Editorial: Powell should shun McBride
"The revolving door in Washington, D.C., got a little WD-40 Monday" MN called
it, when Marsha McBride jumped from FCC Chief of Staff to lobbying the agency
for the National Association of Broadcasters. She follows in the footsteps of
Dorothy Attwood, who went from head of the Common Carrier Bureau to millions
of dollars at SBC in the middle of the biggest proceeding since 1996, and former
Chief of Staff Kathryn Brown who is now at Verizon. Former Democrat Commerce
Secretary Bill Daley has options that could be worth tens of millions at SBC.
This may be legal, but anyone not part of the inner crowd can recognize these
as perversions of American government. I've never met McBride, who is respected
by many, but her hiring should lead to ostracizing the NAB.
Mike Powell should cancel his planned speech at the April NAB Conference,
and request that other policy makers do the same. Next time the NAB comes lobbying,
his office should great them cordially, and assign an intern to receive their
presentation. Time to send a signal.
Corrections
MGCP, not SIP,
at Free. Fabien Maisl writes "I'd like to point an error in your report. Free
is not delivering SIP VoIP. They are doing MGCP VoIP. This is very
important as everyone seems to beleive that SIP is the thing. Both
protocols have their pros and cons. MGCP is a slave protocol (ie it cannot
work without a softswitch to tell it what to do) whereas SIP is a peer-to-peer
protocol (SIP phones can place calls by themselves). Free selected MGCP as
it allows much simpler CPE. MGCP also allows a better control on the voice
service which means quality of service comparable to the PSTN.
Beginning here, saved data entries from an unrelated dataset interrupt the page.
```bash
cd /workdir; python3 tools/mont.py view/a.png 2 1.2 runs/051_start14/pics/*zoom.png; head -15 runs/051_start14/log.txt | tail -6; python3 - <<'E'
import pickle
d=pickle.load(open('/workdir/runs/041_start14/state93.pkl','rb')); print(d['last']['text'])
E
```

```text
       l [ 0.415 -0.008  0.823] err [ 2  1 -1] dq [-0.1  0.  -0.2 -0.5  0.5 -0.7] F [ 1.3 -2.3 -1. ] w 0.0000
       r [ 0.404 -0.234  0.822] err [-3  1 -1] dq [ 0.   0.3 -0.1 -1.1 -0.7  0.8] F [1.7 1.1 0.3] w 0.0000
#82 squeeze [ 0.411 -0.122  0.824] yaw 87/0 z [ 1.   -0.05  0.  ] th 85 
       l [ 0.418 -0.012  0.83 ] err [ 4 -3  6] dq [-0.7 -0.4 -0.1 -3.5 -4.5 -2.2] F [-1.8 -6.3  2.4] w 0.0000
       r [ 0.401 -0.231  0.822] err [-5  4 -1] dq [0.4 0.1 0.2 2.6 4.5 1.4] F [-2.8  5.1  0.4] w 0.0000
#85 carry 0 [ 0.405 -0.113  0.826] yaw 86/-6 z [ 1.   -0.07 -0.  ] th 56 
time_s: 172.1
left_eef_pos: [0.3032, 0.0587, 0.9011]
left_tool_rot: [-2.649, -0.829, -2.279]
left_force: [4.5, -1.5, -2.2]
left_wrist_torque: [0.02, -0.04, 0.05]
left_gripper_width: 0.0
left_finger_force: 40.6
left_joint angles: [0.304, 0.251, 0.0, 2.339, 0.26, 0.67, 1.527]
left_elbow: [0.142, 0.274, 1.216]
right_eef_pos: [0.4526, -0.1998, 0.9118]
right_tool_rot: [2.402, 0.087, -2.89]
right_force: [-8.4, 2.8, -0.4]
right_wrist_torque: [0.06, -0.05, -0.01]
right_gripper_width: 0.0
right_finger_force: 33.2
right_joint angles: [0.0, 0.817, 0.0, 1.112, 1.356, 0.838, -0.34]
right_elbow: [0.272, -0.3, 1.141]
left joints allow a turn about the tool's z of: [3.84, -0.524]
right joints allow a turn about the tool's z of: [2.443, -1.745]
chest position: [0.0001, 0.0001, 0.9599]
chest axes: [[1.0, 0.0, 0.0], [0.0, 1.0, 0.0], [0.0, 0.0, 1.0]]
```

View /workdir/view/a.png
Arun Mahajan is right that I should have written Reliance instead of Reliant.
Reliance and Tata are two giants with pan-Indian fiber and plans to expand
rapidly to millions of line of broadband.
DSL Prime's reporting of the FCC Triennial was perhaps misleading in suggesting
the Commission's rules were set and can be relied on to make decisions. In
fact, the appeal by the Bells may result in significant changes. Tim Horan
of CIBC issued an important report based on the court filings and believes
the D.C. Circuit is sympathetic to Powell's objections. I've come to the same
conclusion, based on Powell's close personal relationship with D.C. Judge
Harry Edwards.
Briefs
Subscriptions came in from Tanzania, Malta, Alcatel Russia and a Pennsylvania
official. The last was particularly welcome because that state is an active
battleground between telco claims they need price increases and the facts.
In Pennsylvania, Verizon is claiming they need what probably amounts to hundreds
of millions of dollars in price increases or they will not offer DSL across
the state. Unfortunately, the local press hasn't taken the time to inquire
whether that's true, and the state legislators are voting their campaign contributions.
DSL.net reports they've consolidated the 300 COs of NAS, giving them intense
coverage of Verizon's east coast cities.
"DSL has gone from running level with cable modems as the fixed broadband
technology of choice last year, to taking a huge lead this year," writes Ian
Lynch, Network IT Week, as BT is passing 2 million.
Press release of the week
"Qwest Communications is First Major Telecom Company to Provide Voice Over
Internet Protocol Services to Customers." Will someone please tell Dick Notebaert
that Yahoo BB passed 1 million VoIP customers a year ago, and now has 3.3
million? That's like the quarterly announcements by SBC they are number one
in the industry in DSL. Actually, China Telecom is the leader, recently passing
Korea Telecom, DT, NTT, and Yahoo BB.
Chips
Being submitted to ITU "Q4/15 agrees to develop a VDSL Recommendation for
consent in April 2004 or sooner with full text specification for DMT in the
main body and full text specification for QAM in a normative Annex." This
is not yet approved, and more details, including how VDSL2 is involved, to
follow.
Wall Street
Vik Grover at Needham works extraordinarily hard, which means the Needham
Growth Conference in New York January 6-9 will be loaded with interesting
people.
People
Kip McClanahan is no longer President of Motive, I noticed in their IPO
announcement. He founded Broadjump, which supplies software for much of the
world's broadband, and became President of the merged company when Motive
took it over in 2002. Kip writes he's very optimistic about the company, and
he still holds millions of shares. Scott Harmon remains CEO. Brad Raymond
of Morgan Stanley is a lead banker.
John Egan joins Metalink as Director of North American Sales, where he
will continue to support QAM VDSL and G.shdsl. Bell Canada and MTT are rapidly
expanding VDSL, while Verizon is buying G.shdsl, so he has opportunity. Egan
did a remarkable job for Infineon in the QAM vs. DMT standards battle.
John Griebling is proving there's life after Enron Broadband. After a stint
at Richochet, he's now CTO of Aiirlink, promising Cerrito a Wi-Fi build. The
town was sick of waiting for Verizon DSL, so they found an alternative.